Make SURE that you've run `set_filters.sh` at the project base. This will make sure that you don't accidentally commit any `ipynb` output fields into the repository. You can check to make sure the filters are working by running `git diff` on any notebook file that has output in it: all `output` and `metadata` fields should remain blank.

# Creating a Pull Request

These instructions generally apply to [Autodesk/molecular-design-toolkit](https://github.com/Autodesk/molecular-design-toolkit),
[Autodesk/py-cloud-compute-cannon](https://github.com/Autodesk/py-cloud-compute-cannon), and [Autodesk/notebook-molecular-visualization](https://github.com/Autodesk/notebook-molecular-visualization).

This is only for project maintainers - everyone else should use PRs.
1. Group all changes in a single branch.
1. Run tests in `moldesign/_tests` with `py.test -n NCORES` where `NCORES` is the number of jobs to run simultanously.
2. Create a pull-request for the appropriate branch in Autodesk/molecular-design-toolkit


# Maintainers: Accepting a PR

Work can be merged into `master` or a feature branch, as appropriate. Don't merge broken code
into master, but it doesn't need to be totally production-ready either: only releases (below)
are considered "stable".

1. Review the code.
1. Make sure that there's appropriate functional tests.
1. Run all tests. They don't all *necessarily* need to pass, but you need to undertand why what's passing and what's not.
1. Run any example notebooks that might be affected by the PR.


# Maintainers: Creating a new release

Decide on the new version number (using [semantic versioning](http://semver.org/)).

Everything here is HIGHLY PRELIMINARY!!! This will be a lot easier once Travis/Jenkins is up.

1. Make sure all changes have been PR'd into master
1. Check out a clean copy of master
1. Run `check-manifest` at project root to make sure the distribution will include the necessary files.
1. Increment the `default_version_tag` field in `moldesign.compute.config`, and commit the change
1. Tag your local branch with the release number: `git tag [version]` (note: delete this tag with `git tag rm [version]` if you need to abort the release)
4. Build new docker images: `cd docker_images; ./dockermake.py --all --repo docker.io/Autodesk/moldesign: --tag [version]`
1. Confirm that all tests are passing *with and without* locally installed dependencies (pyscf, openbabel, etc)
1. Confirm that all tutorial and example notebooks run without errors.

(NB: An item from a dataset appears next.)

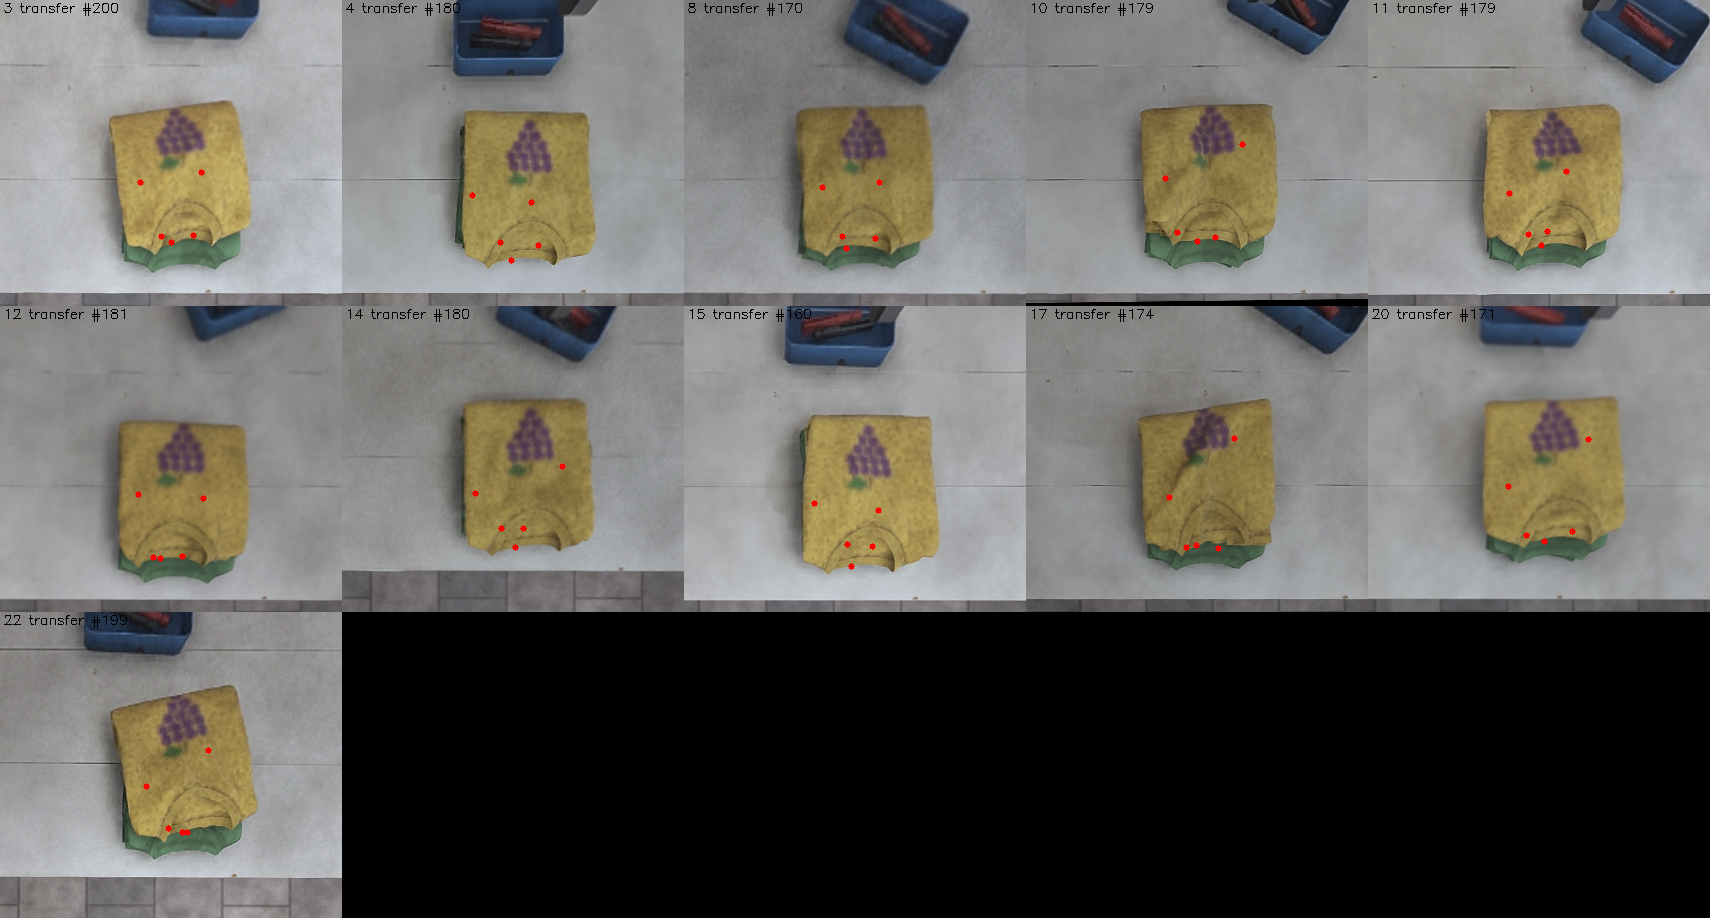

If this is all succesfull - you're ready to make it public.

1. Push docker images to cloud: `cd docker_images; ./dockermake.py --all --push --repo docker.io/Autodesk/moldesign: --tag [version]`
4. `python setup.py register -r pypi`
5. `python setup.py sdist upload -r pypi`
1. `git push origin master --tags`

The final step is the point of no return - you'll need to prep a new release if you discover a problem. Before that, you can undo
what you've done by deleting your release off of PyPI and DockerHub.



# Maintainers: updating docs

Everything here is HIGHLY PRELIMINARY!!! This will change dramatically once Jenkins or Travis is up.
Documentation is NOT coupled to the package releases; docs tend to get updated continuously.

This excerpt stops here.